E Pietro obbietta; no, non questo, non
ci piace un Dio che soffre, non vogliamo
un Dio che non sia trionfante e glorioso.
Ma come, Lui può evitare la sofferenza
e invece l’abbraccia?
Povero Pietro, poveri noi, quando
capiremo la terribile semplicità
dell’amore di Dio?
Quando passeremo dall’idea che la
sofferenza è male, all’idea che a volte
la vita è dono e donare chiede sofferenza?

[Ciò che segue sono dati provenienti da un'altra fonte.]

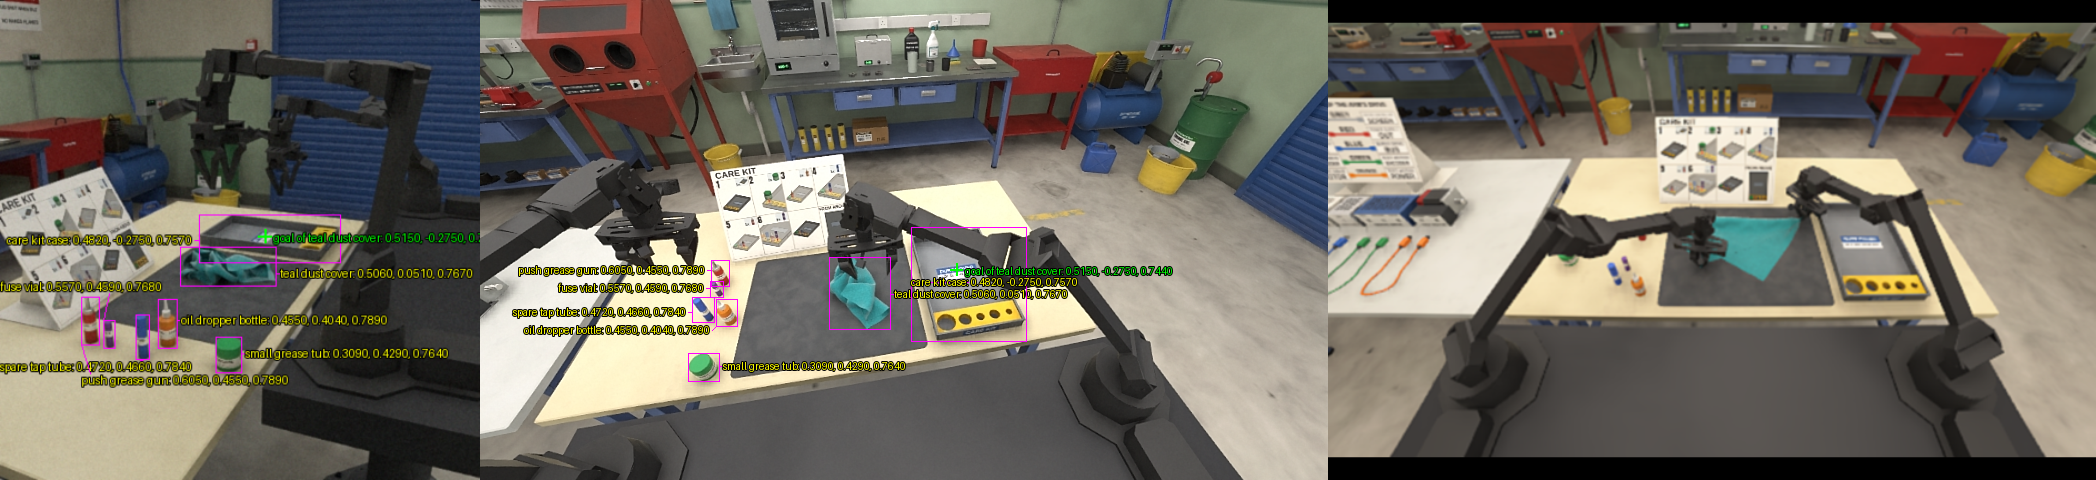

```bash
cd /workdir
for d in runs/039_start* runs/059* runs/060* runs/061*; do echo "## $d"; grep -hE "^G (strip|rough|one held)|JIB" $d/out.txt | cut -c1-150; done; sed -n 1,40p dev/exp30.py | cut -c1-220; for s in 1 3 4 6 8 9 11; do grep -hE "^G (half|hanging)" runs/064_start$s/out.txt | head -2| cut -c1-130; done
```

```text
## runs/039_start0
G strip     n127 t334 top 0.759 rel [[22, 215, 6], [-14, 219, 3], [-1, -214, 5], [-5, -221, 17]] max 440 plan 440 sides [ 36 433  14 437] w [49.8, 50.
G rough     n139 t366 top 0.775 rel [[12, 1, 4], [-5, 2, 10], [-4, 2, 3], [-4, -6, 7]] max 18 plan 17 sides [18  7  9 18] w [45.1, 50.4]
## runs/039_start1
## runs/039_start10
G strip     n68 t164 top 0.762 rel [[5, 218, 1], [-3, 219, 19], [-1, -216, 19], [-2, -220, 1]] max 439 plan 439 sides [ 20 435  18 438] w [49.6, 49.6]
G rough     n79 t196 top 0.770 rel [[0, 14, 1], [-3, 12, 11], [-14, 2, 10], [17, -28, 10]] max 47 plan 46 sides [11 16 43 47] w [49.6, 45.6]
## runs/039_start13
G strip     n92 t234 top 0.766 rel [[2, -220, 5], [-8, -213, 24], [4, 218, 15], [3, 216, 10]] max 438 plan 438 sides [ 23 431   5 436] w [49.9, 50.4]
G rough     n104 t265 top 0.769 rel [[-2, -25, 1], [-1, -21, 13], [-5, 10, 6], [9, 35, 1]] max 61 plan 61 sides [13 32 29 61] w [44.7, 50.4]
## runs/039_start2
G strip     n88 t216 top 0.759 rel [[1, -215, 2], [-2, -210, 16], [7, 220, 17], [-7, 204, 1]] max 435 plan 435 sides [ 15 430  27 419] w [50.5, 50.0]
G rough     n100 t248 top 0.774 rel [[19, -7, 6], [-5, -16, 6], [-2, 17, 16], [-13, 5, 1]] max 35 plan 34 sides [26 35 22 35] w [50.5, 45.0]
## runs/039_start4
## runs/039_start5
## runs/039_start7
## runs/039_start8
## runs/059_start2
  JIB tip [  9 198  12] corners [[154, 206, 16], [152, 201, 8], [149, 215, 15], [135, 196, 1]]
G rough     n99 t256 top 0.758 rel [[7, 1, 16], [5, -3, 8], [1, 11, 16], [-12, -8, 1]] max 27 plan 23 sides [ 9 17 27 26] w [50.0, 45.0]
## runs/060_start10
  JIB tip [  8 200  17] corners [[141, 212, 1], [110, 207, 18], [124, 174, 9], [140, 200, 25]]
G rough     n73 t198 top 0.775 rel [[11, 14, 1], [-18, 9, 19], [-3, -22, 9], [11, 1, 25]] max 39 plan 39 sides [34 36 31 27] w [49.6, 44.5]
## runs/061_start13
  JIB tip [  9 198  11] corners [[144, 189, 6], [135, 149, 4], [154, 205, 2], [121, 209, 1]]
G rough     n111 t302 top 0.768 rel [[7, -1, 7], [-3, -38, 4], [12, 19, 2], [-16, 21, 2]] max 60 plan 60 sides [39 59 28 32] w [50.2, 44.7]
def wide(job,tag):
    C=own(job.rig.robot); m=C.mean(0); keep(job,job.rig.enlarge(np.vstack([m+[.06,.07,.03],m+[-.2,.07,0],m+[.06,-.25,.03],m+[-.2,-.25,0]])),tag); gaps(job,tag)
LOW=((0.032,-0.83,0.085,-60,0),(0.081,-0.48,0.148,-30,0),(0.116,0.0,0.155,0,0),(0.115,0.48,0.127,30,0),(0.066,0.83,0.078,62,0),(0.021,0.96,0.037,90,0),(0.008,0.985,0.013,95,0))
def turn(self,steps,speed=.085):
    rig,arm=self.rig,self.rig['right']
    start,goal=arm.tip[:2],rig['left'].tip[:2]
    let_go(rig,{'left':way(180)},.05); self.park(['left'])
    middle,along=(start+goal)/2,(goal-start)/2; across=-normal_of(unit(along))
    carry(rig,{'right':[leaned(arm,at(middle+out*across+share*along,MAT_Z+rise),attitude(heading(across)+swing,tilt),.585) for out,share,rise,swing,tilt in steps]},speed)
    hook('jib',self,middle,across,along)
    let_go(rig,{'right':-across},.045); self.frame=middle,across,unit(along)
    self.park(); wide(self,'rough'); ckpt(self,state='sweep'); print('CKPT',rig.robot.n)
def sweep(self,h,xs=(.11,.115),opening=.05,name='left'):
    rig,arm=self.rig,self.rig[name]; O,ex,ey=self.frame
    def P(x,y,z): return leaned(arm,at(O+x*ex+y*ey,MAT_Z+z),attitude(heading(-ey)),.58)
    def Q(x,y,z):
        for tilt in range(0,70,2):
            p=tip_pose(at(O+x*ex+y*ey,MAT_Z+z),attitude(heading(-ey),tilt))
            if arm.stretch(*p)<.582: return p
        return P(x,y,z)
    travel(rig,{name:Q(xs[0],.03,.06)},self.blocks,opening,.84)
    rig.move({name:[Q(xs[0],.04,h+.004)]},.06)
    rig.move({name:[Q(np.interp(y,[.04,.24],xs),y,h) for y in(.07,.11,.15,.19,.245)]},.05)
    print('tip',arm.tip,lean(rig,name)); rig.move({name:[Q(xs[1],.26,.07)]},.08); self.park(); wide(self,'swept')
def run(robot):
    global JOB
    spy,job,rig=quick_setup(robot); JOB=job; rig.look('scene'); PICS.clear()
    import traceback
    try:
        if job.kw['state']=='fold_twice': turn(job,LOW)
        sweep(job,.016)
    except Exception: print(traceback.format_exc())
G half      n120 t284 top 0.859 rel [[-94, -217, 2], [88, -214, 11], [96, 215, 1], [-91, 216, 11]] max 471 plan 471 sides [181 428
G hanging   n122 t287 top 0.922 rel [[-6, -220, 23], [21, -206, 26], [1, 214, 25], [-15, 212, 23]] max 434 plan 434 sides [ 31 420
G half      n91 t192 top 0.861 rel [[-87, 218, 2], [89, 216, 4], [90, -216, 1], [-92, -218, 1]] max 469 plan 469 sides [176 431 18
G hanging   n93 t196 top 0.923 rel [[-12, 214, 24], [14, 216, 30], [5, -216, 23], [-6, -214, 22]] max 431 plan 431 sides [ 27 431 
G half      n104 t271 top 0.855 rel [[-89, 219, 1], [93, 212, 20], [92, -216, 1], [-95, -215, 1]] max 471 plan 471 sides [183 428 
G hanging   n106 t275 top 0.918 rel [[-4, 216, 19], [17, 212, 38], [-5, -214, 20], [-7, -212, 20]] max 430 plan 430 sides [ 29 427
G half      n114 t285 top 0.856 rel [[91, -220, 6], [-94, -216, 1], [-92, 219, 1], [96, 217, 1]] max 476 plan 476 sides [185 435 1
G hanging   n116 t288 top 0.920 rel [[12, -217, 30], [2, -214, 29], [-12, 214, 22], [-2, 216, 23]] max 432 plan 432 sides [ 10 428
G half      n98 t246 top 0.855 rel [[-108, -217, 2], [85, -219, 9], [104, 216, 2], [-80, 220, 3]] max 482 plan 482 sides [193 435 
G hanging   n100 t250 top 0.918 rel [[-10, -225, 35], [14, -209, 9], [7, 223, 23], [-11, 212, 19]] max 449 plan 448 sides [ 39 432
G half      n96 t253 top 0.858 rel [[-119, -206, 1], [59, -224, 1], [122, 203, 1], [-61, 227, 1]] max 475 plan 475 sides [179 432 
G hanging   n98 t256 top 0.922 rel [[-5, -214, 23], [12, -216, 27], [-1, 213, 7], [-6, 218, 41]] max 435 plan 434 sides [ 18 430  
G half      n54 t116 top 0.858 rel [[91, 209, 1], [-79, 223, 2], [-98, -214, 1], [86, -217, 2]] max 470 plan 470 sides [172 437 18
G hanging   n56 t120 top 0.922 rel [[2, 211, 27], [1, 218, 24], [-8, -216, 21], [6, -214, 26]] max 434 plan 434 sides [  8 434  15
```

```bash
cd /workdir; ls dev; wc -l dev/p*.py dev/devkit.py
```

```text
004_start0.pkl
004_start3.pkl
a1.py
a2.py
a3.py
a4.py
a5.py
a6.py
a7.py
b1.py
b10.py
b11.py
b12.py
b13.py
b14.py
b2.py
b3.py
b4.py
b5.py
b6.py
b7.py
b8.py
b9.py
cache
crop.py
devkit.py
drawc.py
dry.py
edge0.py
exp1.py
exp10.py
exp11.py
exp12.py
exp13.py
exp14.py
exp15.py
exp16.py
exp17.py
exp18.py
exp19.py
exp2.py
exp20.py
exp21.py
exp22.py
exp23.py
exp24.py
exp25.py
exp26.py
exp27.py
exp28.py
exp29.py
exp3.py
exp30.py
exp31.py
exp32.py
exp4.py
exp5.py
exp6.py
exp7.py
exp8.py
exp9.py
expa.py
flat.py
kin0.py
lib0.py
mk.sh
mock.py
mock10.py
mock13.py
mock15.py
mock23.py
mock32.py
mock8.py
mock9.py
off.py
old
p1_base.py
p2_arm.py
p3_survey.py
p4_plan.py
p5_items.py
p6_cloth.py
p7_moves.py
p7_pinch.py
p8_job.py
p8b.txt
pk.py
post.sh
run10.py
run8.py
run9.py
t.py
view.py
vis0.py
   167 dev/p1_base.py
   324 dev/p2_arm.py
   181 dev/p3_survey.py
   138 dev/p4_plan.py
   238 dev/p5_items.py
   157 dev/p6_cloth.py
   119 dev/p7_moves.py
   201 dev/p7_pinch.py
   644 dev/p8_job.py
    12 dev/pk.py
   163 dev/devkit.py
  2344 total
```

Dio non ama la sofferenza, sia chiaro.
Ma-talora-compiamo gesti che comportano
una rinuncia, una morte, e la sofferenza
diventa misura dell’amore.
Così il dolore del parto necessario a dare
luce ad un bimbo, il corpo affaticato che
arrampica la vetta, la notte insonne della
madre che allatta il neonato.
Pietro, cambia idea, guarda l’amore,
non il dolore, resta stupito dalla serietà
dell’amore di Dio che non resta sulla
barca solo quando tutto va bene,
ma che è disposto a mettersi in gioco,
a donare tutto!
Ecco; il discepolo, come il Maestro,
è chiamato ad amare fino a perdersi.
Prendere la croce e rinnegare se stesso
non diventa un autolesionismo
misticheggiante (come spesso è stato
proposto!), ma una proposta di vita
che contraddice la logica mondana
dell’autorealizzarsi.
Troppo spesso il nostro mondo propone
una sorta di idolatria del sé (fragile e
ingenua).
Gesù propone di più; realizzi te stesso
se la tua vita diventa dono, apertura,
accoglienza, il paradosso del ritrovarsi
‘perdendosi’ per gli altri.
Non so se lo voglio davvero un Dio
così, una volta pensavo; ora a causa
di mia moglie ammalata bisognosa
di tutto, capisco dove porta l’amore;
condividere il dolore con lei con amore.
Buona Domenica degli innamorati, Fausto.